現時点での米国の畜産物業界における議論を聞いていると、世界に名だたる畜産王国、食料供給国であり続けるために、今後も伸び続けると考えられる世界の需要に応えるために、生産量を効率よく増やす必要がある一方で、国内の消費者主導の需要にも寄り添いたいというジレンマに苦しみ、どのようなバランスで今後進めるべきかといった問題に対する答えが出ていないように感じる。
一方で、消費者側の新たなジャンルの製品への理解といった観点からこの問題を考えてみると、正直なところ、とても正確に理解しているとは言い難く、オーガニックという響きだけで健康に良さそうだから購入しているといった話や食品表示が複雑すぎて理解できないといった話をよく耳にする。生産者側も消費者に正しく生産物を理解してもらうためには、さらなる消費者との対話や消費者への理解醸成がバランスの良い生産体制を構築する上で重要であろう。

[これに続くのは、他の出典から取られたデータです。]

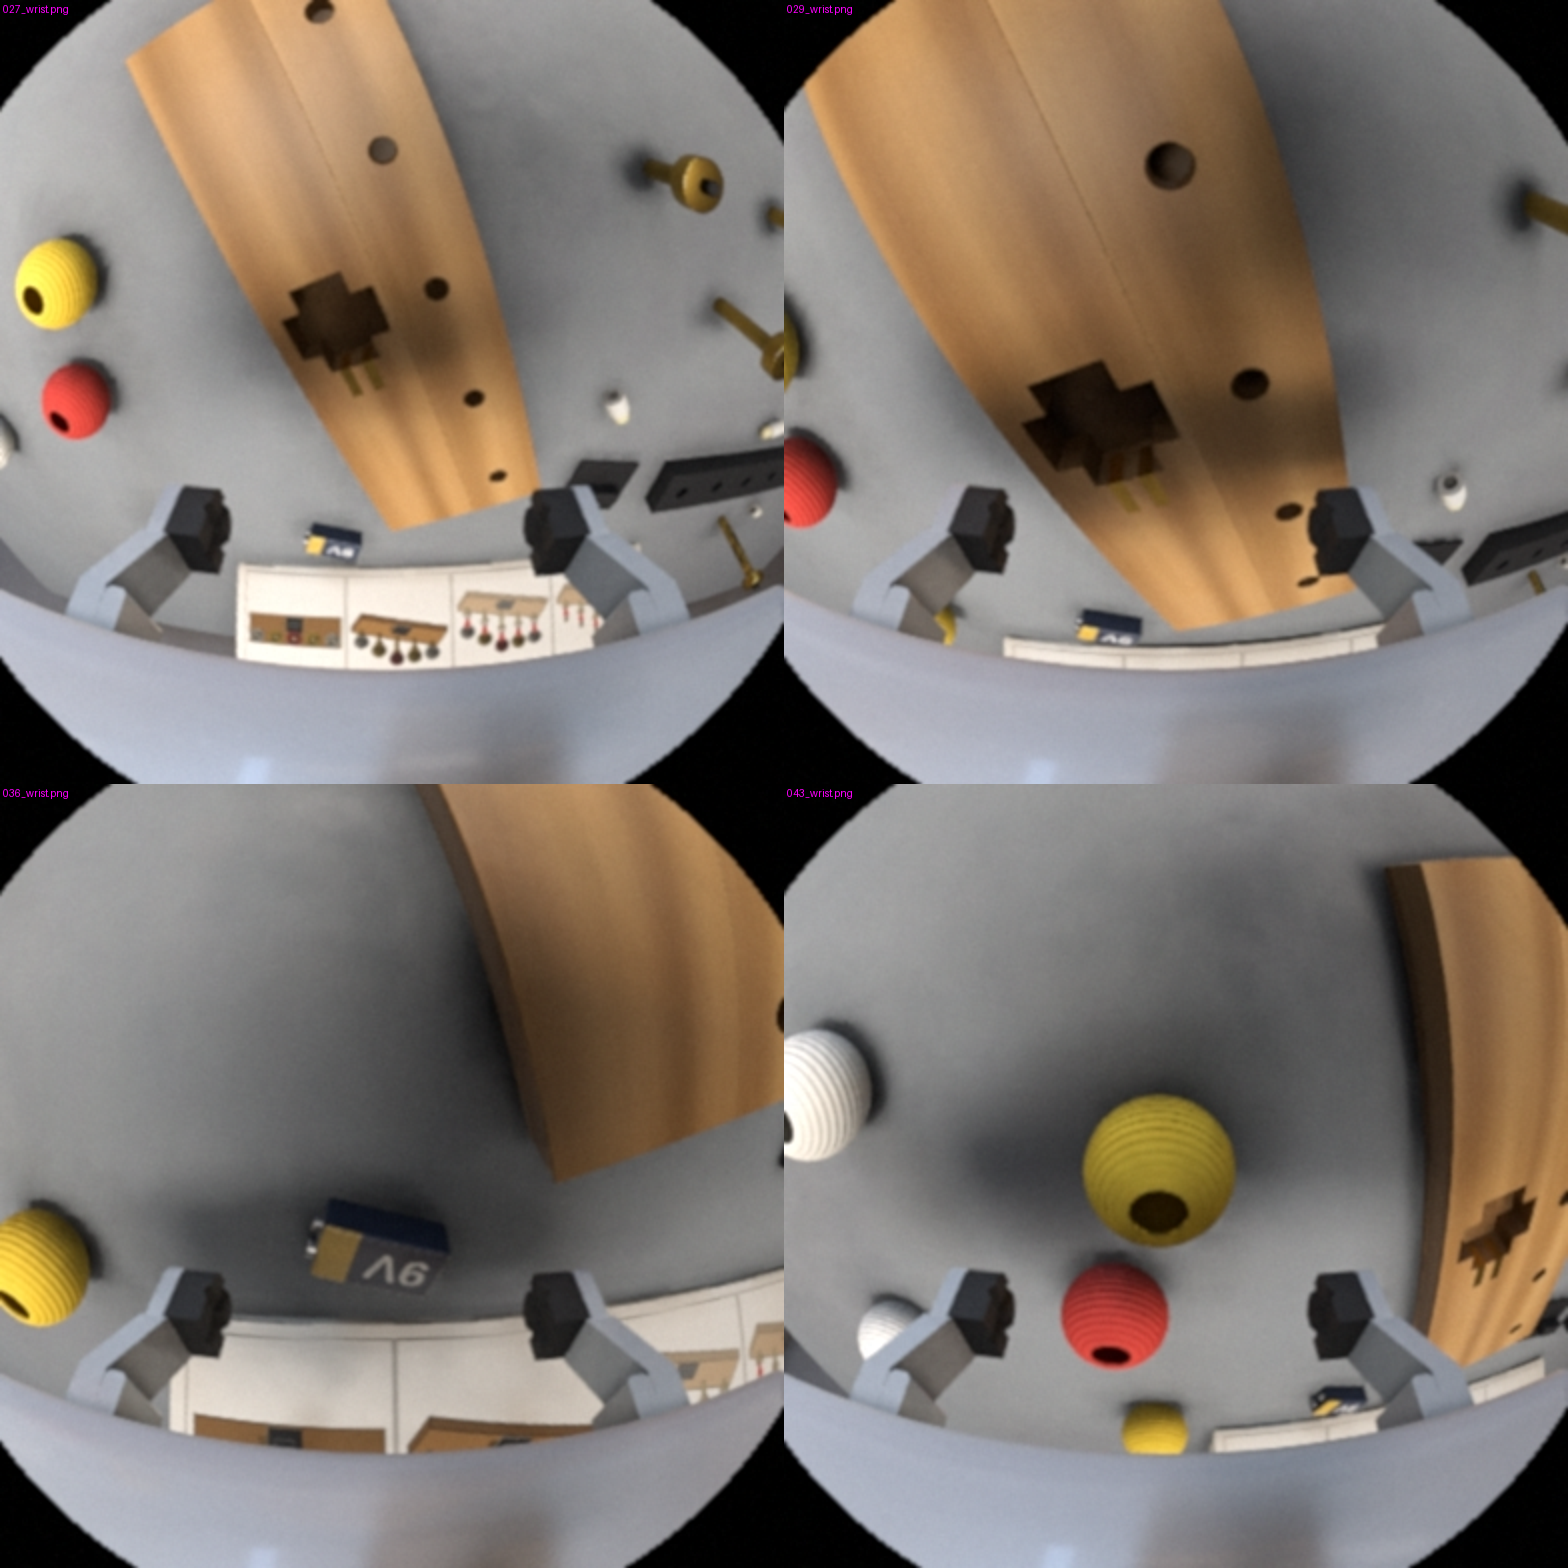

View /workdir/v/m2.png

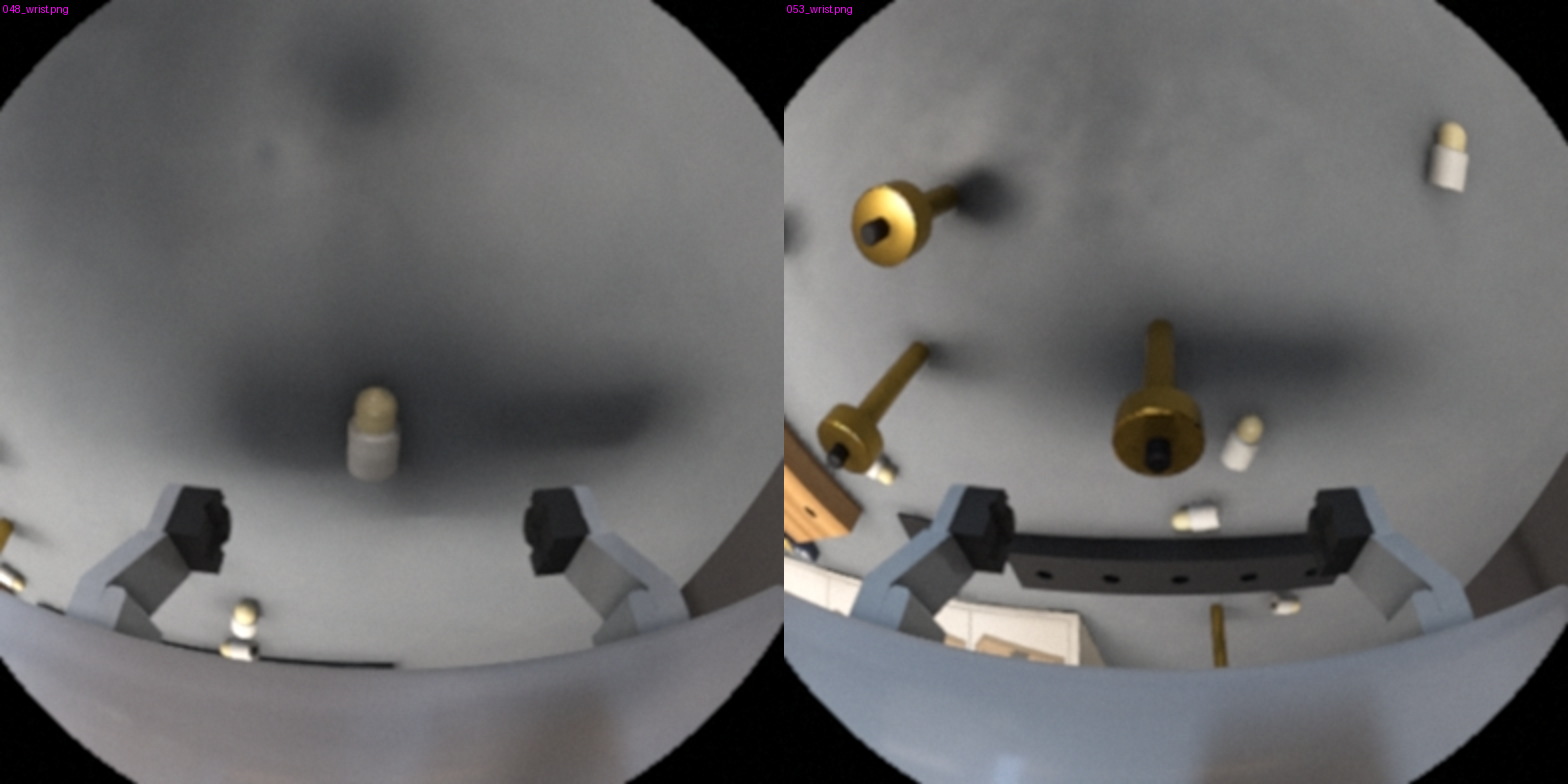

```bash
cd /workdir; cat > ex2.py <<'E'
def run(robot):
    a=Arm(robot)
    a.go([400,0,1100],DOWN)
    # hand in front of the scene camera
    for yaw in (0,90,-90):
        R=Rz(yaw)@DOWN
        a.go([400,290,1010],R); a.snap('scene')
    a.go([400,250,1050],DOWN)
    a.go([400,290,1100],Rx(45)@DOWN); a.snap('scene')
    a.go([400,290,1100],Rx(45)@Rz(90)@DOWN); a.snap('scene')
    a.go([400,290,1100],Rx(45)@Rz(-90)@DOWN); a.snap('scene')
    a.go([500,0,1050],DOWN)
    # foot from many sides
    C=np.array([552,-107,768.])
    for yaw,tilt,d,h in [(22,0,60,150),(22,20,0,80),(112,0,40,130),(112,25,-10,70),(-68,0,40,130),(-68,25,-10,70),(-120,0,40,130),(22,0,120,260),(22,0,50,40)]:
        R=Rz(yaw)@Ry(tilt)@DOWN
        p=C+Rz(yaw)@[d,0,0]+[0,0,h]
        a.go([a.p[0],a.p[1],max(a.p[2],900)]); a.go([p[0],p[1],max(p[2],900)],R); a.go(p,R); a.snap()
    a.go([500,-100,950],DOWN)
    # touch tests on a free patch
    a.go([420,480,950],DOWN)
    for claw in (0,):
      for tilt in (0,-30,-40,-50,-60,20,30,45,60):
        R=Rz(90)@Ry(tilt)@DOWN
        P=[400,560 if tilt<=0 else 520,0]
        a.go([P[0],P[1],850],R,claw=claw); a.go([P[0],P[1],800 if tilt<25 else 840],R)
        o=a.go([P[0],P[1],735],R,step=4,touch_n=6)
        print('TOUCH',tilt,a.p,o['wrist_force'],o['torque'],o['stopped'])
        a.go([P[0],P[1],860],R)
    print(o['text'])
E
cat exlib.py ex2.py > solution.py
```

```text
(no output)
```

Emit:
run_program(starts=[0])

また、今回例に挙げた3つの事例は大なり小なり家畜のアニマルウェルフェアに関連している点も見逃せない。ケージフリー卵はレイヤーのアニマルウェルフェアに由来した流れであるが、豚肉生産の業界でも繁殖豚のストール飼いや子豚の去勢・断尾・抜歯の問題などが徐々に顕在化してきており、こちらも欧州で先行している流れが米国に押し寄せつつある。日本の家畜におけるアニマルウェルフェアへの対応については、日本産農畜産物の輸出促進という新たな視点を加え、業界全体でのより踏み込んだ議論が必要な時期に来ているのではないだろうか。